II. There are those who have never played any game before. They're buying 4e or 5e because this is what is in the stores, this is what all their 13-year-old friends are playing and this is what the local in-store posters says they should buy. They're very reasonably reaching out for the first thing they see. Unfortunately for the game company, there's no rhyme nor reason from which the demand emerges; most people who play role-playing come to the game from word-of-mouth. Advertising is spotty and confusing at best, never gets into the mainstream and thus the newcomers can never be truly 'grown' with certainty. Thus, year to year, the number of noobs buying a particular edition can never be used as a measurement - from a marketing standpoint - against other years.
III. There are those who are simply fascinated with game design. They have no particular interest in becoming good at any of the games they buy, they simply love digging through this or that particular game to see how the designers 'did it.' Thus these people buy game after game in order to satisfy a hobby that has very little to do with actual running or sessions. It is an academic exercise for them. Most often, when these people do run, they are so unhappy with how they themselves have chosen to handle a particular aspect of the game that they are forever changing things - or tearing down the campaign altogether so they can begin again. They don't really care to game - but they love to design.
IV. Finally, there are the collectors. They're buying everything and anything just because. Many of them don't even crack the spines or remove the plastic. In fact, not removing the plastic is the sign of a true believer.
All four types drive sales. All four are measured and counted upon by the 'business model' because for a company, sales are more important than use. Who cares what the use of the game is, so long as the gamer keeps buying?
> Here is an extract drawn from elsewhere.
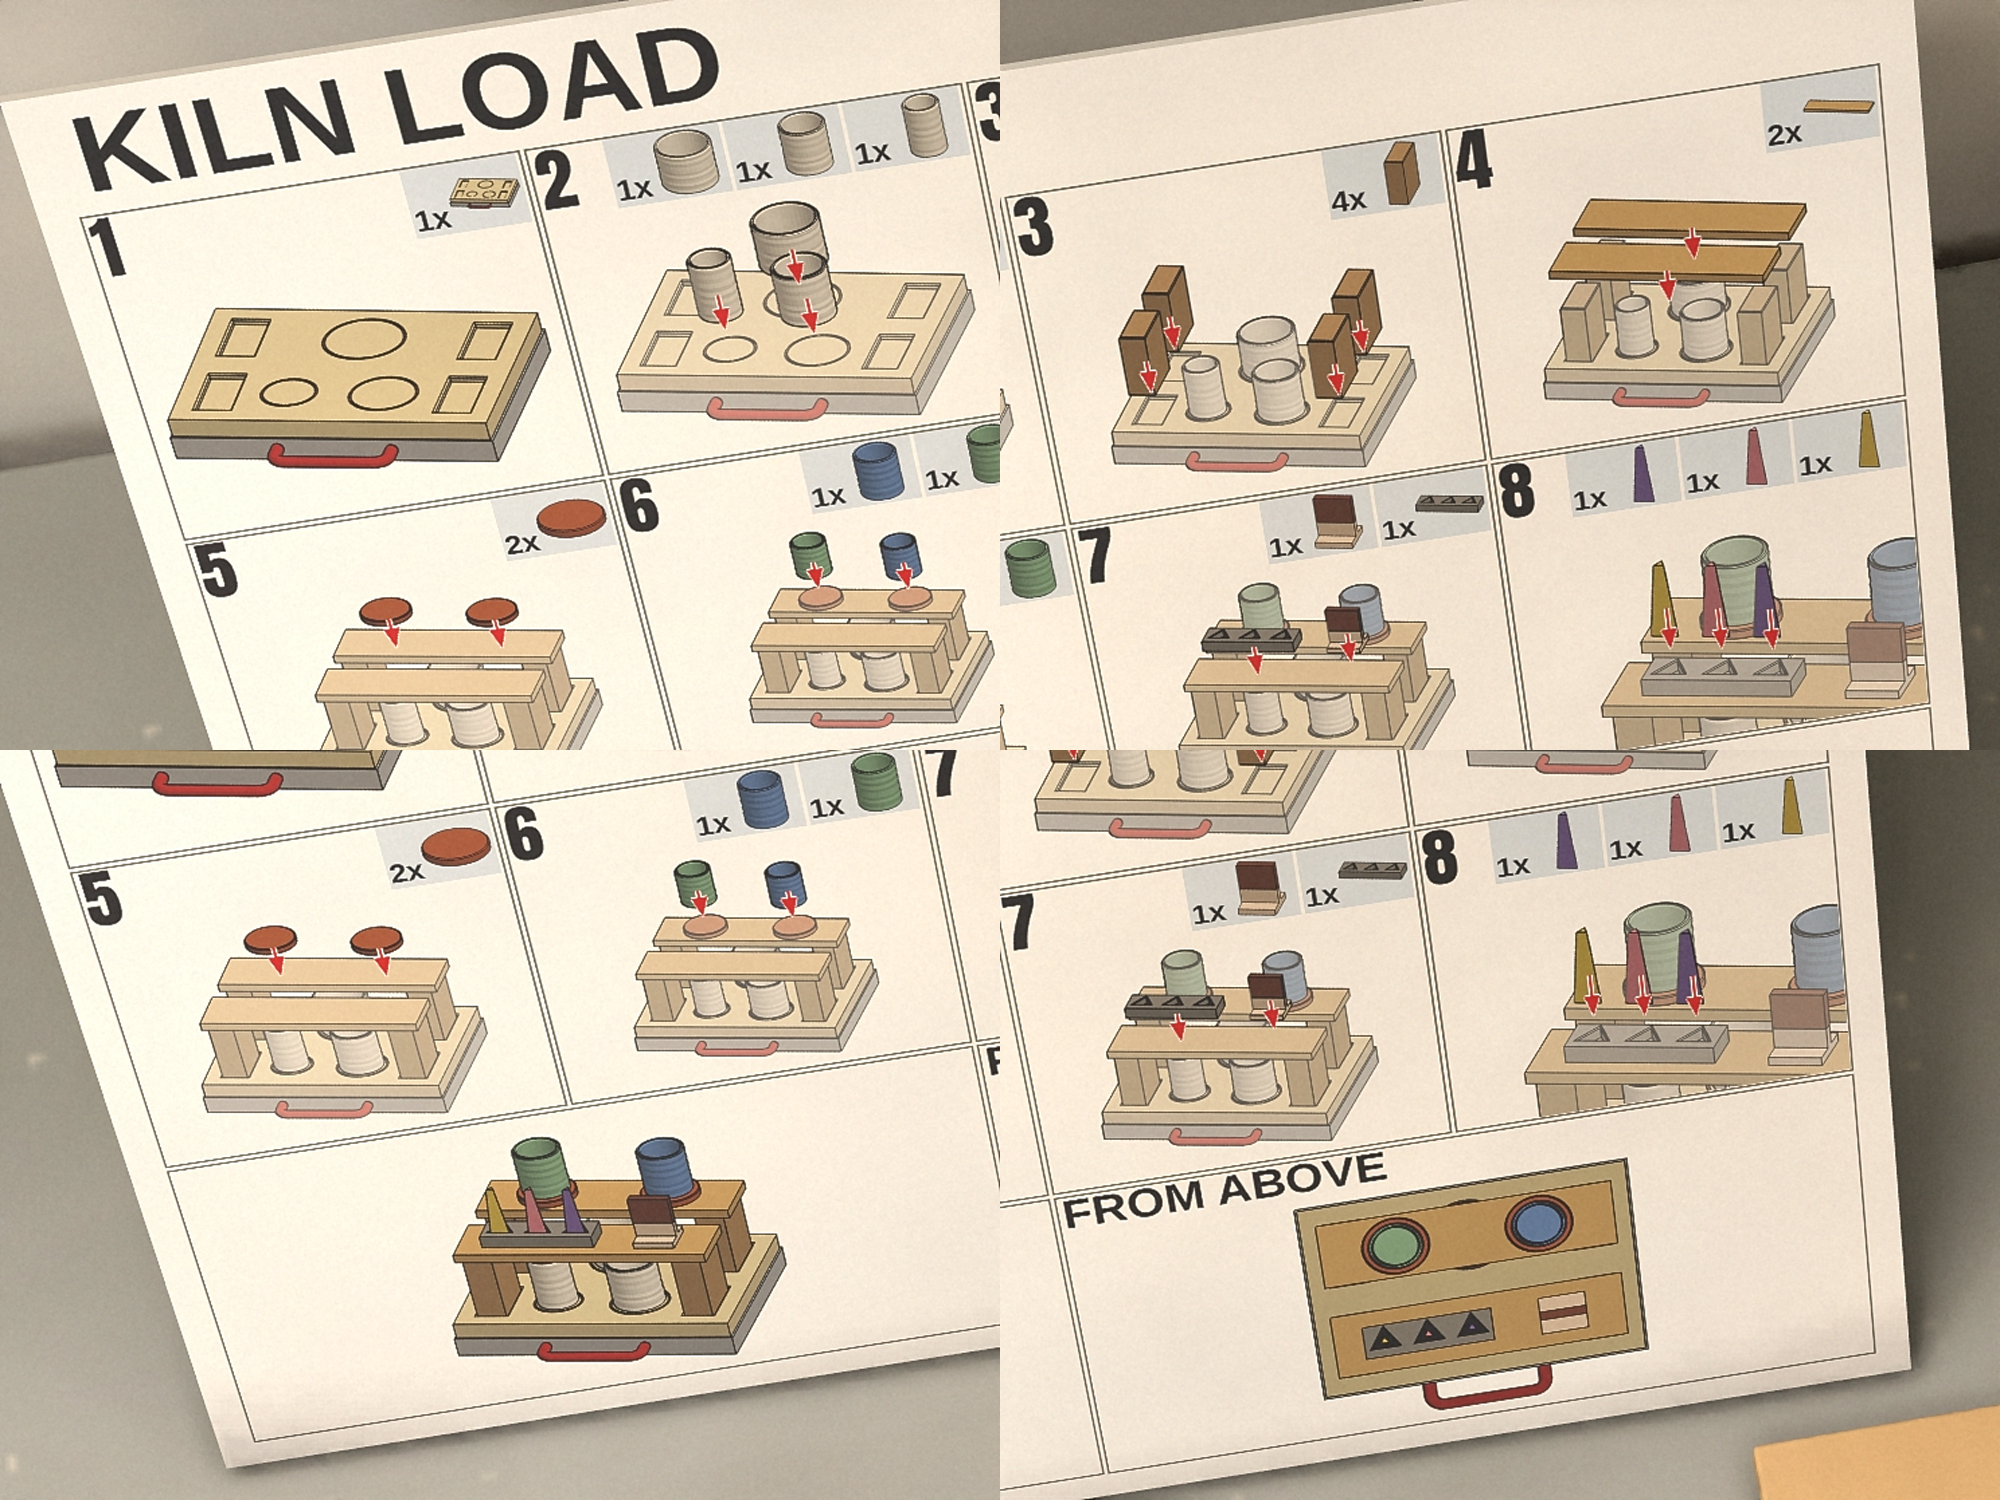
There are tens of thousands of players, however, that are not buying. Who may never buy anything again, ever. Why would they ever need to? The books don't wear out easily. When they do, another copy can be picked up at any decent used book store or on ebay - sources the company cannot track. Everyone, including the companies, know this. It isn't important to them; it does matter to us.
Our investment can't be measured in sales. It is measured in hours. For those people who say 'D&D is dead,' I counter that I spoke to hundreds of people just a little more than two months ago who enthused wildly about D&D and its continued importance in their lives.
I doubt that altogether those people purchased more than fifty products this year.